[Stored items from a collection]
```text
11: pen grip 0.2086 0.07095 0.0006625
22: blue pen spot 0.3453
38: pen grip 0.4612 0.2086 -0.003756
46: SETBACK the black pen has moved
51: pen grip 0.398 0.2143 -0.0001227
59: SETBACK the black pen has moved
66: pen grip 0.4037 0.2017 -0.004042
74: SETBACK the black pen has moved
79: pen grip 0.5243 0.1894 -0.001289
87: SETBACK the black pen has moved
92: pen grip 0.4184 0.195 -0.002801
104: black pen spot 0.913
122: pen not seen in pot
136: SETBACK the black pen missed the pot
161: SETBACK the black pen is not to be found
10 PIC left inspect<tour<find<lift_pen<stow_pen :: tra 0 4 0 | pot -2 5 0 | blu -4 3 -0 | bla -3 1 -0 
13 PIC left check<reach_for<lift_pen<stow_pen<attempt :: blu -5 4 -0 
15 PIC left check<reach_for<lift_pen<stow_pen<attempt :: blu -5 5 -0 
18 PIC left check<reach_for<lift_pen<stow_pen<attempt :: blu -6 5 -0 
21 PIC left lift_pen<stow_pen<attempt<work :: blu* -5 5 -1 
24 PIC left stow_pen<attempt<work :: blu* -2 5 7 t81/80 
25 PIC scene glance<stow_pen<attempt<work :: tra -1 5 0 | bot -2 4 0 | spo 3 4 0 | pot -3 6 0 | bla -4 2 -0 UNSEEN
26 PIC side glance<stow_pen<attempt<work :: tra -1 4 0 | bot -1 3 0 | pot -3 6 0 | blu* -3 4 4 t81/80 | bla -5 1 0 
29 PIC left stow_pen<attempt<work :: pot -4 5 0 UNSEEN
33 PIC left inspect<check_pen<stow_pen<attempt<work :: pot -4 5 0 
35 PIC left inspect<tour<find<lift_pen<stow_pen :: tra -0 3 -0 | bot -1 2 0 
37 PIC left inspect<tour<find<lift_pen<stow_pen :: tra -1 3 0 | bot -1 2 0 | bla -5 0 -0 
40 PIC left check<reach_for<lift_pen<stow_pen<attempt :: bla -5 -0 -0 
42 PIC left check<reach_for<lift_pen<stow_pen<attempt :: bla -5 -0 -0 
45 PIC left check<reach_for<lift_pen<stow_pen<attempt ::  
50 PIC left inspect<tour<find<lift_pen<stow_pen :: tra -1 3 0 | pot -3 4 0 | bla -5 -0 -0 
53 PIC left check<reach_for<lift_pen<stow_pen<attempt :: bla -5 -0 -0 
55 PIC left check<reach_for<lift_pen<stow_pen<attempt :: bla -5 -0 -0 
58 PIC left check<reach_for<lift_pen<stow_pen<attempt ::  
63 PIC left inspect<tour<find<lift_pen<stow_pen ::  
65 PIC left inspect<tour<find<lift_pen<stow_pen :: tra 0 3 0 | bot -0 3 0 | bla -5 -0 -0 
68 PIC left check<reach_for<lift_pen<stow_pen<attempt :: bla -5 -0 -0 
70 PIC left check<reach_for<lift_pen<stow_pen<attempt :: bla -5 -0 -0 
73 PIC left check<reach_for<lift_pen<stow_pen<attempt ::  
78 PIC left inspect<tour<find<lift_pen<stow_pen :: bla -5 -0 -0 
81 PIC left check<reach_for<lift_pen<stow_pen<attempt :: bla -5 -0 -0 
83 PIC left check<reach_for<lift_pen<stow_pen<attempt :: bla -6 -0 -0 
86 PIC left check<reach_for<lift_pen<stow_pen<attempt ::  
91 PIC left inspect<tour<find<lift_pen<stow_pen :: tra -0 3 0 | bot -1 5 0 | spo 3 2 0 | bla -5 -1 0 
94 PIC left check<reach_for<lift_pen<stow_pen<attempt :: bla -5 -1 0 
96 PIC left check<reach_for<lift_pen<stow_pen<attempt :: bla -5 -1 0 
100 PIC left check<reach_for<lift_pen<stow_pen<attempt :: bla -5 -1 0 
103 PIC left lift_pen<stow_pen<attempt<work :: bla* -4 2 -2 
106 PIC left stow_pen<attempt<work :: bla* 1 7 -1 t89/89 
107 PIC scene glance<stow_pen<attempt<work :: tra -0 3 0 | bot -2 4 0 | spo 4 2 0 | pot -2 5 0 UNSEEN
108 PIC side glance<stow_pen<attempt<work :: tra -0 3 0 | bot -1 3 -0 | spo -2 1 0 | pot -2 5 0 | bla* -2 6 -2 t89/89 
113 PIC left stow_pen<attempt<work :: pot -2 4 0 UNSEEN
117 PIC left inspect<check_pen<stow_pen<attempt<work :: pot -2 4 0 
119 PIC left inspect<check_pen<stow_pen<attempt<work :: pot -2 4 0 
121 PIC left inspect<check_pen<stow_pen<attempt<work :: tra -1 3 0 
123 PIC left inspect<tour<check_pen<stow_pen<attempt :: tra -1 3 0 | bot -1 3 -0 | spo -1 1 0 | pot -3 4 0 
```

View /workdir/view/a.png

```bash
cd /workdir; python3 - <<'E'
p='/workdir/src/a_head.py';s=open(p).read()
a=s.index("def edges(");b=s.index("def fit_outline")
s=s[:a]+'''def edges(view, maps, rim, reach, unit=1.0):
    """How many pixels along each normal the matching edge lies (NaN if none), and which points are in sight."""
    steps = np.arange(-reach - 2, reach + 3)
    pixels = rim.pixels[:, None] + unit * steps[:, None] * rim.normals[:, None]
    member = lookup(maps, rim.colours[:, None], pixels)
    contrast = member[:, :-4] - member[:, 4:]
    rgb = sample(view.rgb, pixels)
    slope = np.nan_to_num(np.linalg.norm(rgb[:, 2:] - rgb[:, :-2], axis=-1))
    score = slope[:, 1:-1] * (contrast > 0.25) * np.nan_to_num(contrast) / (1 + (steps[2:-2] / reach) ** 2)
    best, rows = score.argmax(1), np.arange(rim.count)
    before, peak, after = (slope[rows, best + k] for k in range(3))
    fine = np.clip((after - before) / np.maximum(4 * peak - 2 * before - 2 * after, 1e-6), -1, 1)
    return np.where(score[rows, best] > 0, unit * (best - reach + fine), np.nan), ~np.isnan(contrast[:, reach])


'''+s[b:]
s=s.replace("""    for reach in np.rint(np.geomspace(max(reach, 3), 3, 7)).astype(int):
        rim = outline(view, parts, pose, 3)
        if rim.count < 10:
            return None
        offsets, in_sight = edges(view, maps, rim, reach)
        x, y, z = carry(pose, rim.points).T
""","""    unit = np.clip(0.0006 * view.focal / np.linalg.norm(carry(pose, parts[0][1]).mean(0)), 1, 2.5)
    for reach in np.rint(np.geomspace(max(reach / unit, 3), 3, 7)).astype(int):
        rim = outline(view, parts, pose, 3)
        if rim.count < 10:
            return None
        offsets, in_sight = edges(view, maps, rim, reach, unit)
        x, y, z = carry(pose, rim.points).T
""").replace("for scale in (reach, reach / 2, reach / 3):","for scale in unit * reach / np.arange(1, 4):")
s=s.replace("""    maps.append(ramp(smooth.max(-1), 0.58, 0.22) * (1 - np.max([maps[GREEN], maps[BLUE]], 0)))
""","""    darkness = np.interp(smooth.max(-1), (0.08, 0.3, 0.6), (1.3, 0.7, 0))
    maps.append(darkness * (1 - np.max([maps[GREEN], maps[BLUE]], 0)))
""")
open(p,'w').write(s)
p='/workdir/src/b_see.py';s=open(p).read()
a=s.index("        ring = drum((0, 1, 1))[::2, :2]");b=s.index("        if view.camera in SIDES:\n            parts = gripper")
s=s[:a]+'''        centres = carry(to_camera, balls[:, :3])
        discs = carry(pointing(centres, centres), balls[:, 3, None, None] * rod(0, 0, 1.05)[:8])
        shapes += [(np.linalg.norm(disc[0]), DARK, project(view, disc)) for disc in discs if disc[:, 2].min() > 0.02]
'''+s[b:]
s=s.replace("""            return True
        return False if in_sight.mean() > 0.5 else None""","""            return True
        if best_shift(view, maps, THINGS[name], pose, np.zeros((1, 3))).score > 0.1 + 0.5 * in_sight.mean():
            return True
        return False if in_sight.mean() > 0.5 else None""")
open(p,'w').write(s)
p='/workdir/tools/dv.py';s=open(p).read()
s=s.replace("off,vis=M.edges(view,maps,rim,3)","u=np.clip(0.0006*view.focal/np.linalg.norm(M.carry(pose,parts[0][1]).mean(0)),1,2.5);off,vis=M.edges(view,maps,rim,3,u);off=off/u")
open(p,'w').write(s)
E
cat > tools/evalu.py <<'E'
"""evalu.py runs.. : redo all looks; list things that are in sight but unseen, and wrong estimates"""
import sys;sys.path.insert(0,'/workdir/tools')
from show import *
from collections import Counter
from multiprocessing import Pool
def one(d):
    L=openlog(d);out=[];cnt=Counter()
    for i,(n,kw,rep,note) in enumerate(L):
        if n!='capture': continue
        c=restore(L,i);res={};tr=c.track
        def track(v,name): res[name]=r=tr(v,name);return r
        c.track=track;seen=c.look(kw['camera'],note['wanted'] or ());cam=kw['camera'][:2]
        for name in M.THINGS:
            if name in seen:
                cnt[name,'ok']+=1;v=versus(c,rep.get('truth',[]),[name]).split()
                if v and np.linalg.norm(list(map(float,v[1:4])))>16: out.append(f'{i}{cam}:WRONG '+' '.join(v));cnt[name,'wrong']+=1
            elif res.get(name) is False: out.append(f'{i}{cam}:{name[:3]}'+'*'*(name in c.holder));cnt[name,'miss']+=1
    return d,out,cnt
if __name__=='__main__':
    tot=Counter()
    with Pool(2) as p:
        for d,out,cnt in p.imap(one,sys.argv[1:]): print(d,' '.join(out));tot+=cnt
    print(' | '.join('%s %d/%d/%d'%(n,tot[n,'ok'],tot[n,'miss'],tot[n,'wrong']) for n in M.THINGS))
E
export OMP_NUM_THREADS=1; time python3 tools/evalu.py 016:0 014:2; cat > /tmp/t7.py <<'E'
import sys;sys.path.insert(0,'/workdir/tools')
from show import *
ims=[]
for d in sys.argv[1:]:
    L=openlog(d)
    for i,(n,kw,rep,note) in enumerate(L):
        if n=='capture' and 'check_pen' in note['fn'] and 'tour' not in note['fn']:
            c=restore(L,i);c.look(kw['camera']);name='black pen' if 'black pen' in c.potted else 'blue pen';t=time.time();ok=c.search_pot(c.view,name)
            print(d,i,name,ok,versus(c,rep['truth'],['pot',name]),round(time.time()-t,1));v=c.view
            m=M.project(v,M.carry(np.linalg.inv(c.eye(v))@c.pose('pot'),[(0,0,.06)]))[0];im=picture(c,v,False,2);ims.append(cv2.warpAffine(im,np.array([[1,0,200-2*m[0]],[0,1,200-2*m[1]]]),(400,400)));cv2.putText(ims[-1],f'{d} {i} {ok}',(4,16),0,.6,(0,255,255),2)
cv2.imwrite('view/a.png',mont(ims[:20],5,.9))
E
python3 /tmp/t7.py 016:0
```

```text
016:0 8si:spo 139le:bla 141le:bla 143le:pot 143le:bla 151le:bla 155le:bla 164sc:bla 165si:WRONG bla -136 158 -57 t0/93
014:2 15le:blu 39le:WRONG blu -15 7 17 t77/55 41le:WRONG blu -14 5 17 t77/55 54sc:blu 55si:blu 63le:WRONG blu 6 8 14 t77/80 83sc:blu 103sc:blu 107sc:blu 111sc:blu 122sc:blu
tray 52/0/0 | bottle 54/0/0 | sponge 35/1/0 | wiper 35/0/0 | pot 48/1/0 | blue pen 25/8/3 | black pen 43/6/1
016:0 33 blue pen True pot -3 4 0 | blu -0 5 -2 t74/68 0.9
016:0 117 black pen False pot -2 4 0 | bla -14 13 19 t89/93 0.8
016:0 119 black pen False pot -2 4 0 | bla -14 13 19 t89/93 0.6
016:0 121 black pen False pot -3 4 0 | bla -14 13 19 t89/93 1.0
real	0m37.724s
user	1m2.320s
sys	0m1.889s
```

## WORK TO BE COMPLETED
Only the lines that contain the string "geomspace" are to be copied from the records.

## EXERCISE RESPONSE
s=s.replace("""    for reach in np.rint(np.geomspace(max(reach, 3), 3, 7)).astype(int):
    for reach in np.rint(np.geomspace(max(reach / unit, 3), 3, 7)).astype(int):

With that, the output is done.